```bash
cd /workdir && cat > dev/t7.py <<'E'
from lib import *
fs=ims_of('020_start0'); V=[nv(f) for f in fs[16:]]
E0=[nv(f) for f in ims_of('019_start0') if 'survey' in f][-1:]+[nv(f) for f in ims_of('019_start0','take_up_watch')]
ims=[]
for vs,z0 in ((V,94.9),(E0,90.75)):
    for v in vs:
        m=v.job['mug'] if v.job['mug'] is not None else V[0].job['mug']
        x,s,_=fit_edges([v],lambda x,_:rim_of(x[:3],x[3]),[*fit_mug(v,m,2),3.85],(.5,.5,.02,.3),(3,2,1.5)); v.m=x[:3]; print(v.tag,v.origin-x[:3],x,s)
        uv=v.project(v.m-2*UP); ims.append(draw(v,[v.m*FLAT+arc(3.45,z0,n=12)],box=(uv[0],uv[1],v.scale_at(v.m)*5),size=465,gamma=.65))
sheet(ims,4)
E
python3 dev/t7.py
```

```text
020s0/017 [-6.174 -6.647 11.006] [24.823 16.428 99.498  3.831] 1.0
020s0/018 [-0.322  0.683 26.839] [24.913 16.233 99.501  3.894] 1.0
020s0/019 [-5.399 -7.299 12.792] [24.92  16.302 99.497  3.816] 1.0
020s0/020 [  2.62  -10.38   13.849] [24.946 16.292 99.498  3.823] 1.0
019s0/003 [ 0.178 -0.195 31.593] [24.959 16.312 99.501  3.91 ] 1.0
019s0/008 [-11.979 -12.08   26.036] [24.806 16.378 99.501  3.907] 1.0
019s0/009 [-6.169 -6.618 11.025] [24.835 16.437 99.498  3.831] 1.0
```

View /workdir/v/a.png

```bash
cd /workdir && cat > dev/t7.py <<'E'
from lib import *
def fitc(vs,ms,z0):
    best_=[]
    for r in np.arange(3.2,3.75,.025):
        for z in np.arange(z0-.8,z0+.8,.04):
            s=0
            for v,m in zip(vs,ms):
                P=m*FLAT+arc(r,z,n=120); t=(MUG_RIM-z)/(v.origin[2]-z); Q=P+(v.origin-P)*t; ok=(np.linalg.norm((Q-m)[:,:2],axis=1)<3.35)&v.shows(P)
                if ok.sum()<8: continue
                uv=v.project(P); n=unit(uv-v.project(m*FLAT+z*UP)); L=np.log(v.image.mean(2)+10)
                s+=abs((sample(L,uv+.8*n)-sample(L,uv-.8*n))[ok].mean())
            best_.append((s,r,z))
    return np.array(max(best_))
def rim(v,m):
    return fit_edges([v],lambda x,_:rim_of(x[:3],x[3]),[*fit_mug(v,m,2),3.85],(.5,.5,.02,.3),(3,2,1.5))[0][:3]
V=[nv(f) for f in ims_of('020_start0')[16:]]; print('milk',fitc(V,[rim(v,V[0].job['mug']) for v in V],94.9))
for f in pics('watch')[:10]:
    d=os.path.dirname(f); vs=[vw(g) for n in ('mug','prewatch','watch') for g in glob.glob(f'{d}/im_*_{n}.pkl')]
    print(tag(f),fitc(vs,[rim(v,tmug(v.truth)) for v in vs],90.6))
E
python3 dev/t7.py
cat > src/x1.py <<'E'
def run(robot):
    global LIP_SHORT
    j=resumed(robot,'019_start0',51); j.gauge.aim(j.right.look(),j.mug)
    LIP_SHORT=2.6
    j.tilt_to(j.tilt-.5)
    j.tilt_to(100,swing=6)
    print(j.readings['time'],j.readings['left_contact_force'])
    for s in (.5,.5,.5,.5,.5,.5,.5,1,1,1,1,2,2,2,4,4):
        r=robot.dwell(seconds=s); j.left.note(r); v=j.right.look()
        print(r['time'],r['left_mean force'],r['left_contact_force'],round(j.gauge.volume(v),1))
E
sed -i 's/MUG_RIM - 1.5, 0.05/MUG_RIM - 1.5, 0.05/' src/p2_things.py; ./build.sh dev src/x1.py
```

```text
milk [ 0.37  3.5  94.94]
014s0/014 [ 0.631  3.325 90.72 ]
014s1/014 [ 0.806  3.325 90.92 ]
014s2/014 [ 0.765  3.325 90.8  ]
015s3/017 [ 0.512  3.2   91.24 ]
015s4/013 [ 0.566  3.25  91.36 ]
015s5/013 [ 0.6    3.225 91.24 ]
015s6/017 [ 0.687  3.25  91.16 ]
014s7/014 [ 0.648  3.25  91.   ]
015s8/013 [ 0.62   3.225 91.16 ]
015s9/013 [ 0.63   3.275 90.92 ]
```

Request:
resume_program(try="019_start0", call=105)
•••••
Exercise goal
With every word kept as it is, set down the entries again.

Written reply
```bash
cd /workdir && cat > dev/t7.py <<'E'
from lib import *
fs=ims_of('020_start0'); V=[nv(f) for f in fs[16:]]
E0=[nv(f) for f in ims_of('019_start0') if 'survey' in f][-1:]+[nv(f) for f in ims_of('019_start0','take_up_watch')]
ims=[]
for vs,z0 in ((V,94.9),(E0,90.75)):
    for v in vs:
        m=v.job['mug'] if v.job['mug'] is not None else V[0].job['mug']
        x,s,_=fit_edges([v],lambda x,_:rim_of(x[:3],x[3]),[*fit_mug(v,m,2),3.85],(.5,.5,.02,.3),(3,2,1.5)); v.m=x[:3]; print(v.tag,v.origin-x[:3],x,s)
        uv=v.project(v.m-2*UP); ims.append(draw(v,[v.m*FLAT+arc(3.45,z0,n=12)],box=(uv[0],uv[1],v.scale_at(v.m)*5),size=465,gamma=.65))
sheet(ims,4)
E
python3 dev/t7.py
```

```text
020s0/017 [-6.174 -6.647 11.006] [24.823 16.428 99.498  3.831] 1.0
020s0/018 [-0.322  0.683 26.839] [24.913 16.233 99.501  3.894] 1.0
020s0/019 [-5.399 -7.299 12.792] [24.92  16.302 99.497  3.816] 1.0
020s0/020 [  2.62  -10.38   13.849] [24.946 16.292 99.498  3.823] 1.0
019s0/003 [ 0.178 -0.195 31.593] [24.959 16.312 99.501  3.91 ] 1.0
019s0/008 [-11.979 -12.08   26.036] [24.806 16.378 99.501  3.907] 1.0
019s0/009 [-6.169 -6.618 11.025] [24.835 16.437 99.498  3.831] 1.0
```

View /workdir/v/a.png

```bash
cd /workdir && cat > dev/t7.py <<'E'
from lib import *
def fitc(vs,ms,z0):
    best_=[]
    for r in np.arange(3.2,3.75,.025):
        for z in np.arange(z0-.8,z0+.8,.04):
            s=0
            for v,m in zip(vs,ms):
                P=m*FLAT+arc(r,z,n=120); t=(MUG_RIM-z)/(v.origin[2]-z); Q=P+(v.origin-P)*t; ok=(np.linalg.norm((Q-m)[:,:2],axis=1)<3.35)&v.shows(P)
                if ok.sum()<8: continue
                uv=v.project(P); n=unit(uv-v.project(m*FLAT+z*UP)); L=np.log(v.image.mean(2)+10)
                s+=abs((sample(L,uv+.8*n)-sample(L,uv-.8*n))[ok].mean())
            best_.append((s,r,z))
    return np.array(max(best_))
def rim(v,m):
    return fit_edges([v],lambda x,_:rim_of(x[:3],x[3]),[*fit_mug(v,m,2),3.85],(.5,.5,.02,.3),(3,2,1.5))[0][:3]
V=[nv(f) for f in ims_of('020_start0')[16:]]; print('milk',fitc(V,[rim(v,V[0].job['mug']) for v in V],94.9))
for f in pics('watch')[:10]:
    d=os.path.dirname(f); vs=[vw(g) for n in ('mug','prewatch','watch') for g in glob.glob(f'{d}/im_*_{n}.pkl')]
    print(tag(f),fitc(vs,[rim(v,tmug(v.truth)) for v in vs],90.6))
E
python3 dev/t7.py
cat > src/x1.py <<'E'
def run(robot):
    global LIP_SHORT
    j=resumed(robot,'019_start0',51); j.gauge.aim(j.right.look(),j.mug)
    LIP_SHORT=2.6
    j.tilt_to(j.tilt-.5)
    j.tilt_to(100,swing=6)
    print(j.readings['time'],j.readings['left_contact_force'])
    for s in (.5,.5,.5,.5,.5,.5,.5,1,1,1,1,2,2,2,4,4):
        r=robot.dwell(seconds=s); j.left.note(r); v=j.right.look()
        print(r['time'],r['left_mean force'],r['left_contact_force'],round(j.gauge.volume(v),1))
E
sed -i 's/MUG_RIM - 1.5, 0.05/MUG_RIM - 1.5, 0.05/' src/p2_things.py; ./build.sh dev src/x1.py
```

```text
milk [ 0.37  3.5  94.94]
014s0/014 [ 0.631  3.325 90.72 ]
014s1/014 [ 0.806  3.325 90.92 ]
014s2/014 [ 0.765  3.325 90.8  ]
015s3/017 [ 0.512  3.2   91.24 ]
015s4/013 [ 0.566  3.25  91.36 ]
015s5/013 [ 0.6    3.225 91.24 ]
015s6/017 [ 0.687  3.25  91.16 ]
014s7/014 [ 0.648  3.25  91.   ]
015s8/013 [ 0.62   3.225 91.16 ]
015s9/013 [ 0.63   3.275 90.92 ]
```

Request:
resume_program(try="019_start0", call=105)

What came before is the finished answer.